Multi-temporal Bare-Soil Mapping in Agricultural Landscapes Using HLS Imagery and MaxEnt Modelling

Bare-soil mapping is essential for agricultural monitoring, land-surface characterization, and environmental modelling, supporting applications such as soil organic carbon (SOC) estimation, evapotranspiration retrieval, erosion assessment, and land degradation monitoring. However, accurate detection of exposed soil remains challenging due to spectral confusion with sparse vegetation and crop residues, strong seasonal variability, and the heterogeneous structure of agricultural landscapes.

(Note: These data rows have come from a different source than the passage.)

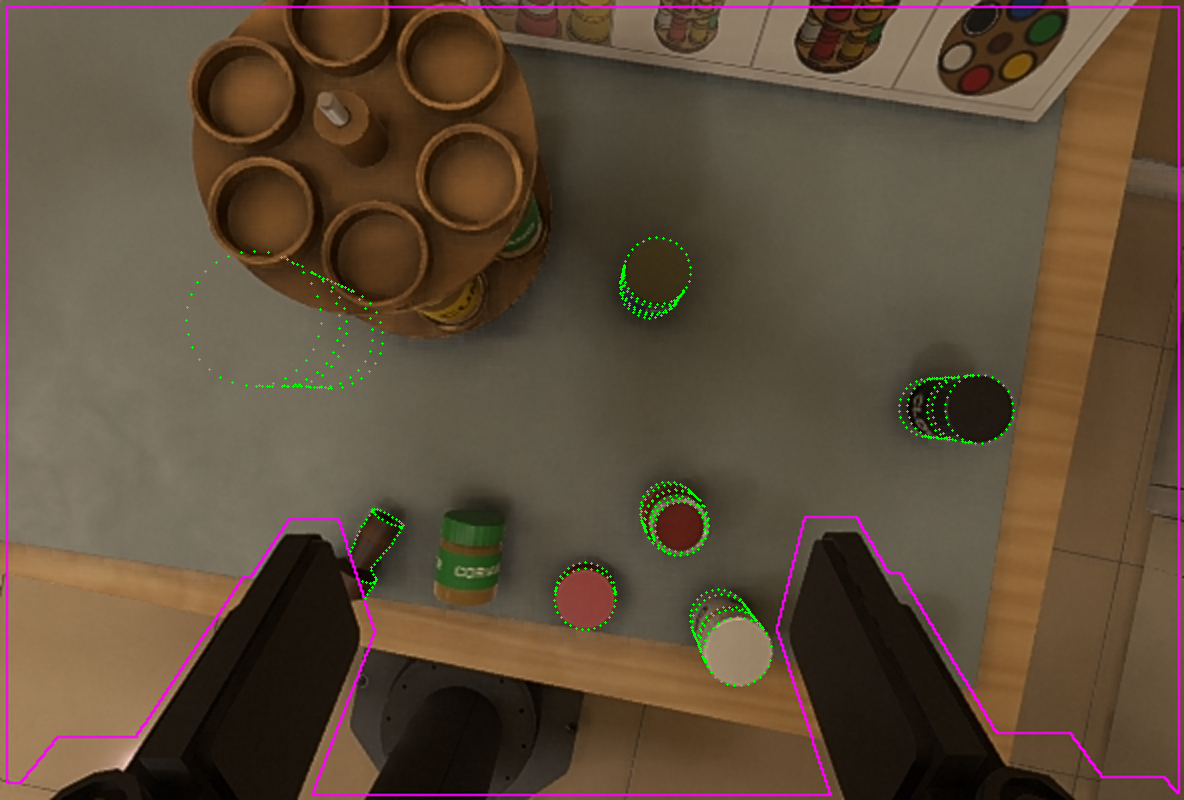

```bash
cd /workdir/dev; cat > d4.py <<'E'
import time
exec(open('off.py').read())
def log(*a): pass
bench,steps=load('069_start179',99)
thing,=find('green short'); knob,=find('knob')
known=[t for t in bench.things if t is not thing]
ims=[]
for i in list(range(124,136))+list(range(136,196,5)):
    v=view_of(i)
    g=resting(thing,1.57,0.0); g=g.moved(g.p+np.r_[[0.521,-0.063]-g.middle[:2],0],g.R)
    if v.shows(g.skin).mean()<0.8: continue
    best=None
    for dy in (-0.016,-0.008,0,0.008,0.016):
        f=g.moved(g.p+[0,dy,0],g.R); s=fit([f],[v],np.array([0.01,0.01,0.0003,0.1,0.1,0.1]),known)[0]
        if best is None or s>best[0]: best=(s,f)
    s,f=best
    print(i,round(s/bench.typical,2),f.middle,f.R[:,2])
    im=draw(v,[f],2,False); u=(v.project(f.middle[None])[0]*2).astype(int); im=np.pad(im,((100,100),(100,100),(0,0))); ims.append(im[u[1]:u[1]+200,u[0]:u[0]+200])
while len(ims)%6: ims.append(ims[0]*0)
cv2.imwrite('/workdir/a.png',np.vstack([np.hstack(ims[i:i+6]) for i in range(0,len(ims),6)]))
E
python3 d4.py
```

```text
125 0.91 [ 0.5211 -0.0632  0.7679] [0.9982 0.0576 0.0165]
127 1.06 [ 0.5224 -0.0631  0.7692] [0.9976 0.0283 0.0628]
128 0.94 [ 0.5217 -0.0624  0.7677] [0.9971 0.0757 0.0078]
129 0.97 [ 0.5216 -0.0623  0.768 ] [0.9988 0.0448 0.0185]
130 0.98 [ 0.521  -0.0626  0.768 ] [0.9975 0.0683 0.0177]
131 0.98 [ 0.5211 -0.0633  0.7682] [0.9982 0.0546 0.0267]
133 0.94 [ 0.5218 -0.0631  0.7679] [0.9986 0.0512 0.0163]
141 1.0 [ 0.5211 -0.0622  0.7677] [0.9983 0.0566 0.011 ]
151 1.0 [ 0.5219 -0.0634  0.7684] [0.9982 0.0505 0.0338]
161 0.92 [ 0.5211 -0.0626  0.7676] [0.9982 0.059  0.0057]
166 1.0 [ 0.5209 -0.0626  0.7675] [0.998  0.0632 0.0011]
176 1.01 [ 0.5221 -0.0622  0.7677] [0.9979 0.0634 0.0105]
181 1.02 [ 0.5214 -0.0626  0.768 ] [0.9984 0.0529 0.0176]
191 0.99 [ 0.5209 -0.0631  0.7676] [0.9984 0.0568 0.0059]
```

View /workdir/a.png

The Harmonized Landsat–Sentinel (HLS) dataset, providing 30 m spatial resolution and a 5-day revisit cycle, offers new opportunities for multi-temporal bare-soil mapping. This study develops an automated workflow combining spectral indices and a machine-learning algorithm (Maximum Entropy, MaxEnt) to map bare soil across agricultural regions using HLS surface reflectance imagery. Multiple indices capturing vegetation–soil contrasts were employed, including NDVI, BSI, NDMI, SAVI/GSAVI, NBR, EVI, and DBSI. High-confidence bare-soil pixels were first identified using a rule-based approach with strict thresholds (e.g., NDVI < 0.2 and BSI > 0.4–0.7), which minimized commission errors and generated reliable presence samples for model calibration. To improve generalization across different day-of-year (DOY) mosaics, these samples were integrated into a presence-background modelling framework using the MaxEnt algorithm (maxnet). Background samples were constrained to non-bare conditions (e.g., NDVI ≥ 0.3). Model performance was evaluated using AUC, Kappa, sensitivity, and specificity, while permutation importance and jackknife analyses quantified predictor contributions. The model achieved an AUC of 0.9 and a Kappa value of 0.7, indicating strong discriminative ability and substantial agreement. NDVI and BSI were identified as the most influential predictors. The resulting products include DOY-specific bare-soil probability maps, binary masks, and aggregated bare-soil frequency maps, providing a robust and scalable framework for long-term agricultural and soil-related applications.